The mark of a true vocal siren? If her voice gives you goose bumps. Shirley Murdock had that affect even as a background singer for the band Zapp and via her breakout hit "As We Lay." Whether or not you related personally to the song's story of secret lovers, Murdock had to have stirred you. Nowadays, the Toledo, Ohio, native continues to bless us with her heavenly vocals and uplifting musical messages. ESSENCE.com caught up with Murdock to talk about being inspired by President-elect Obama, the church's real purpose, and why she didn't have a problem singing about adultery.
ESSENCE.COM: Miss Shirley, you are one of the premier soul mavens of our time. Where have you been hiding?

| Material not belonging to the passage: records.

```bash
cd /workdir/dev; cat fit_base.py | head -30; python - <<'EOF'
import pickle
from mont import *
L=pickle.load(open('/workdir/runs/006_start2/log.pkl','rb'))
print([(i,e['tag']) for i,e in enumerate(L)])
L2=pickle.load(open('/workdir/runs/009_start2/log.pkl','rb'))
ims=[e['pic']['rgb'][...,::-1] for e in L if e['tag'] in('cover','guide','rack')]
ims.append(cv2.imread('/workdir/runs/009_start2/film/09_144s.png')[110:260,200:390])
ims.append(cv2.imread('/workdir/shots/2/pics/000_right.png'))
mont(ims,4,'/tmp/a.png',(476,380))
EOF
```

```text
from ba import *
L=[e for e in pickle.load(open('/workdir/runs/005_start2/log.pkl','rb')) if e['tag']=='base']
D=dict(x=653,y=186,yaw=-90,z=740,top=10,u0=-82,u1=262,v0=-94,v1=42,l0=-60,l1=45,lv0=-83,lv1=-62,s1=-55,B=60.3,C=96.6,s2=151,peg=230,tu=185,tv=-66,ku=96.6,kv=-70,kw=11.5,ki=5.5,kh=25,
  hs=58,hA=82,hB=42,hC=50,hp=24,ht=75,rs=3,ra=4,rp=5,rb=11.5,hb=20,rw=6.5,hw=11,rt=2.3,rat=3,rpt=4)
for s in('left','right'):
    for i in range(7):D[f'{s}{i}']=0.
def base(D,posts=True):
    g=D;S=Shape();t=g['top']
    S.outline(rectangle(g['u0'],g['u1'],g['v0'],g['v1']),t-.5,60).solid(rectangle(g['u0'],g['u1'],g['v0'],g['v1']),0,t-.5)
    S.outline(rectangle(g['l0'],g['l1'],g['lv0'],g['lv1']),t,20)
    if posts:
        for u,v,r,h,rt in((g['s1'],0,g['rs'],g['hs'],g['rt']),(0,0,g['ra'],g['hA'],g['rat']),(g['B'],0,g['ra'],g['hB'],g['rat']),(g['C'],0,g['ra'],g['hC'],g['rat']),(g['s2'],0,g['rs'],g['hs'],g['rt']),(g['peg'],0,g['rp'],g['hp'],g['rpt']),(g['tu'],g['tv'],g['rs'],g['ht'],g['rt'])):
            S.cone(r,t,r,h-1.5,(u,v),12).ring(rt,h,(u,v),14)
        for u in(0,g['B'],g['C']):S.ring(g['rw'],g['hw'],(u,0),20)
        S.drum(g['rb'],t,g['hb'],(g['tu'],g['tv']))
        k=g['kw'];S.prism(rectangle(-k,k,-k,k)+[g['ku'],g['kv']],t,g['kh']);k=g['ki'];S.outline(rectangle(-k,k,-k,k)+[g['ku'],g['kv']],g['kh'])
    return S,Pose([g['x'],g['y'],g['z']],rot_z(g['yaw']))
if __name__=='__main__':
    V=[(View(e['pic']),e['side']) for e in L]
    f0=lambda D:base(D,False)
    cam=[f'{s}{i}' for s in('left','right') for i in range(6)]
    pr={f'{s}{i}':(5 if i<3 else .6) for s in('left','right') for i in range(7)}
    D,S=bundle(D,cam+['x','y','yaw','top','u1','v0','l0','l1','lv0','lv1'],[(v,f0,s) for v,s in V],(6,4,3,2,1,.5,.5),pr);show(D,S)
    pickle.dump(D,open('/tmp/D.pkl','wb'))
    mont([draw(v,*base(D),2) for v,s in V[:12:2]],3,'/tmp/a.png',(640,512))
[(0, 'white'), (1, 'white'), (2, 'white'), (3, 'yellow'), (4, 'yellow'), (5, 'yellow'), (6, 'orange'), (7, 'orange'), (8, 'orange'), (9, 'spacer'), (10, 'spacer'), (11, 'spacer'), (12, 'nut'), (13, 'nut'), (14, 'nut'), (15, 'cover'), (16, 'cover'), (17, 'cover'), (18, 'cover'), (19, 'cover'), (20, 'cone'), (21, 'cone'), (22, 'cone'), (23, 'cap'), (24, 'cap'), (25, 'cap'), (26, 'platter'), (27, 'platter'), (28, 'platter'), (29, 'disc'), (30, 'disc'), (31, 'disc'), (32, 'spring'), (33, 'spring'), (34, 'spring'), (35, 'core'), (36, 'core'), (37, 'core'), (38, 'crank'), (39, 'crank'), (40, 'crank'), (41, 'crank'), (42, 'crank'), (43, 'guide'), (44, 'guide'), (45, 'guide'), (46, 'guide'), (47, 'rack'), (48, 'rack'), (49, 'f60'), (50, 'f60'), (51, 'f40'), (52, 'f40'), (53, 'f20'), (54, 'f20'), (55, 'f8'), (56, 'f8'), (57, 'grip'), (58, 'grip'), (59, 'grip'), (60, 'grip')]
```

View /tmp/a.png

SHIRLEY MURDOCK: I've been busy for the past couple of months trying to inspire people to vote. I was this crazy person walking up to folks like, "Did you register?" I even went to the library to update my voter registration and get additional forms to give to other people. I had an opportunity to hear Obama speak at a town-hall meeting in Dayton, where I live, and as I was sitting in the audience, I looked up and there was the campaign sign that said: Change We Believe In. It inspired me and my husband to write a song with the same title. Since then, the campaign slogan became Change We Need. It was just a little something-something we did after church. A lot of times we are afraid. My mother, who went to see the Lord ten years ago this past October, always told me faith is steppin' out on nothin' and landin' on somethin'!
ESSENCE.COM: As an artist who made the transition from soul to gospel, will you ever return to secular music?
MURDOCK: I'm not sure what genre I'll do next. Personally, I want to start a new genre called "life songs." As an artist, I don't want to be in a box. Gospel just means good news and, honey, every walk of life needs some good news. Music is so powerful and there's power in the tongue so we have to be responsible for the words we speak. As artists, we have to be mindful of what we put out because there's so much junk out there, and it has taken root. It disturbs me because, again, as artists we have a charge to speak life. Back in the day, Marvin Gaye and Curtis Mayfield had songs that reflected what was going on in the world. We have to point our world and society toward a solution.
ESSENCE.COM: Do you think the church is too judgmental?
MURDOCK: The church was not meant to be a hotel for the holy, it was meant to be a hospital for the sick. People should be able to come to church and receive a light of love, not judgment, and have Christians speak words of life. Another wise thing my mom always told me was, "Don't be so heavenly minded that you're no earthly good." You have to be effective in this world as a child of God. Back in the day, they didn't have refrigeration and they had to preserve their meat with salt, and as Christians, we have to be the salt of the earth-if we stay in the four walls of the church we can't do that.
ESSENCE.COM: No one should judge. As a Christian, did you ever feel convicted about singing your smash hit "As We Lay," which told the story of two adulterers?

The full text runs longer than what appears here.